My View: New guidelines emphasize safer, more effective pain management

Dr. Gordon

Pain is a primary reason for patients seeking dental care and also results from many dental procedures. As dentists, it is our professional imperative to minimize pain for our patients.

Much of my work as a dentist and researcher has centered on better understanding dental pain to improve its management. That’s why I was excited to contribute to the development of a set of new guidelines endorsed by the American Dental Association that offer recommendations for acute pain management in pediatric patients and in adolescents, adults and older adults. Both guidelines give clinicians evidence-based decision-making tools to provide comfortable and safe dental treatment.

The guidelines address dental pain from an extraction or toothache, both of which arise from inflammatory processes. Because of the inflammatory nature of that pain, evidence from the guidelines supports managing it with nonsteroidal anti-inflammatory drugs, such as ibuprofen or naproxen, alone or in combination with acetaminophen or in conjunction with other treatments like local anesthetics.

When patients experience significant pain, they might think that an opioid is the most appropriate remedy. However, opioids are simply not the most effective medication for inflammation-based pain. Furthermore, like all clinicians, I am concerned about the impact of opioids on the overall health of individual patients as well as on population health.

As noted in the guidelines, when used as directed in the recommendations, NSAIDs are actually safer and more effective than opioids at reducing acute dental pain in people of all ages. Given the known risks of opioids — especially to children under age 12 who should not be prescribed them — NSAIDs offer a solution with no abuse potential that effectively manages short-term dental pain.

Of course, there may be some situations in which an opioid may be indicated for an adolescent or adult patient. The guidelines also include recommendations for prescribing them in those limited circumstances.

According to the guideline for adult and adolescent patients, clinicians should avoid prescribing opioids “just in case” of breakthrough pain. Factors that could result in dependence or contribute to misuse should be carefully considered before prescribing them. These could include past or current illicit or recreational drug use or diagnosis of substance use disorder.

Before prescribing an opioid, dentists should engage patients or guardians in shared decision-making and document informed consent. The conversation should address potential risks, such as physiological dependence or opioid misuse, and should also include pain control expectations so that pain management goals are aligned between patient and dentist. No matter which analgesic is prescribed, the recommendations emphasize dispensing it at the minimum effective dosage.
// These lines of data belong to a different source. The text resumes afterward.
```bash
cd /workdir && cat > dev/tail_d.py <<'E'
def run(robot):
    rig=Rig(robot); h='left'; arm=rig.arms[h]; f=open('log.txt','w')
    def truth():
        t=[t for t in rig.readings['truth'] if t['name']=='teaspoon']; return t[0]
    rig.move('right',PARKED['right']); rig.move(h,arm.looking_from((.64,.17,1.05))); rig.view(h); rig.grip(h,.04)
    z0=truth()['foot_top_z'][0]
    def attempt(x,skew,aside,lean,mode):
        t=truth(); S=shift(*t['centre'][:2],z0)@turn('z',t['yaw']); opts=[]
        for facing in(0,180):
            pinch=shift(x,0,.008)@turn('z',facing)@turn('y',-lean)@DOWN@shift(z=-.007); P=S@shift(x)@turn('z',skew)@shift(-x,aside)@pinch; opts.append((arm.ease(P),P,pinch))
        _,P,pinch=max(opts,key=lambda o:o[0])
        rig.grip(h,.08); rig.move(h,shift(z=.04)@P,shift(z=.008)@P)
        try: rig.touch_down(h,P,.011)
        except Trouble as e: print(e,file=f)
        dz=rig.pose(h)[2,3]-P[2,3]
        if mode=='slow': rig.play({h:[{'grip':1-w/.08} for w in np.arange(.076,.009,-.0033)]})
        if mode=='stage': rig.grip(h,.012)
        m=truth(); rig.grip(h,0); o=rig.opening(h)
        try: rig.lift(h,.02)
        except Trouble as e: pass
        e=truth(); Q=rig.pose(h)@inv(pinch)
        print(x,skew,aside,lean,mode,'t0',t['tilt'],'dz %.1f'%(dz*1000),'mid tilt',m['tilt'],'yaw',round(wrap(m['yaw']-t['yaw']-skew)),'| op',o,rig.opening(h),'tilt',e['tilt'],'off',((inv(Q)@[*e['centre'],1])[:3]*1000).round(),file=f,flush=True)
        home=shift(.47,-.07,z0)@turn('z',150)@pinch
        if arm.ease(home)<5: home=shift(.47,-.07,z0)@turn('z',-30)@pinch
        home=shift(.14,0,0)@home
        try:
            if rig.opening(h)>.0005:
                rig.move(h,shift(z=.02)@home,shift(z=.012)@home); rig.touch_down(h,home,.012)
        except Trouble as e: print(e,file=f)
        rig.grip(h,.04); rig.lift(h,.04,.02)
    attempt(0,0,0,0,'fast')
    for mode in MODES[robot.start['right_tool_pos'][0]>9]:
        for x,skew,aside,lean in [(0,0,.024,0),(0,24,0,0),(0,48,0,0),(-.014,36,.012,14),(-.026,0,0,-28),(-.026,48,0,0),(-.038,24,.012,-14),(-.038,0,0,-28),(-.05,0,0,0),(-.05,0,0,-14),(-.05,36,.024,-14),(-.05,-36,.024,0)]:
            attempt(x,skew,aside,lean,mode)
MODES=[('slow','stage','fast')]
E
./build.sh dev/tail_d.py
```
It’s also critical to discuss proper storage and disposal of opioid medications with patients and to inform them about the availability of naloxone. The guideline for adult and adolescent patients suggests prescribing naloxone to patients at an increased risk of opioid overdose or to those who may have household members at risk for overdose or accidental ingestion.

These guidelines are an important resource for dentists seeking support in managing their patients’ pain. While there may be circumstances that require alternative approaches, such as medical contraindications, dentists can have confidence in knowing there is evidence-based advice to guide their decision-making.

I’d like to thank the ADA Science & Research Institute (now the ADA Forsyth Institute), University of Pittsburgh School of Dental Medicine, McMaster University, Center for Integrative Global Oral Health at the University of Pennsylvania School of Dental Medicine and Art of Democracy for their collaboration on this guideline. Recognition is also due to the U.S. Food and Drug Administration and Department of Health and Human Services for funding this crucial work via grant #U01FD007151.

The contents of the guidelines are those of the author(s) and do not necessarily represent the official views of, nor an endorsement by, the FDA, HHS or U.S. government. 

Sharon M. Gordon, D.D.S., Ph.D., is professor and the inaugural associate dean for academic affairs and research at the Kansas City University College of Dental Medicine. She is a consultant to the ADA’s Council on Scientific Affairs and councilor for the Missouri Section of the American Association for Dental Oral and Craniofacial Research where she coordinates judging for the AADOCR/DENTSPLY Student Clinician Research Program.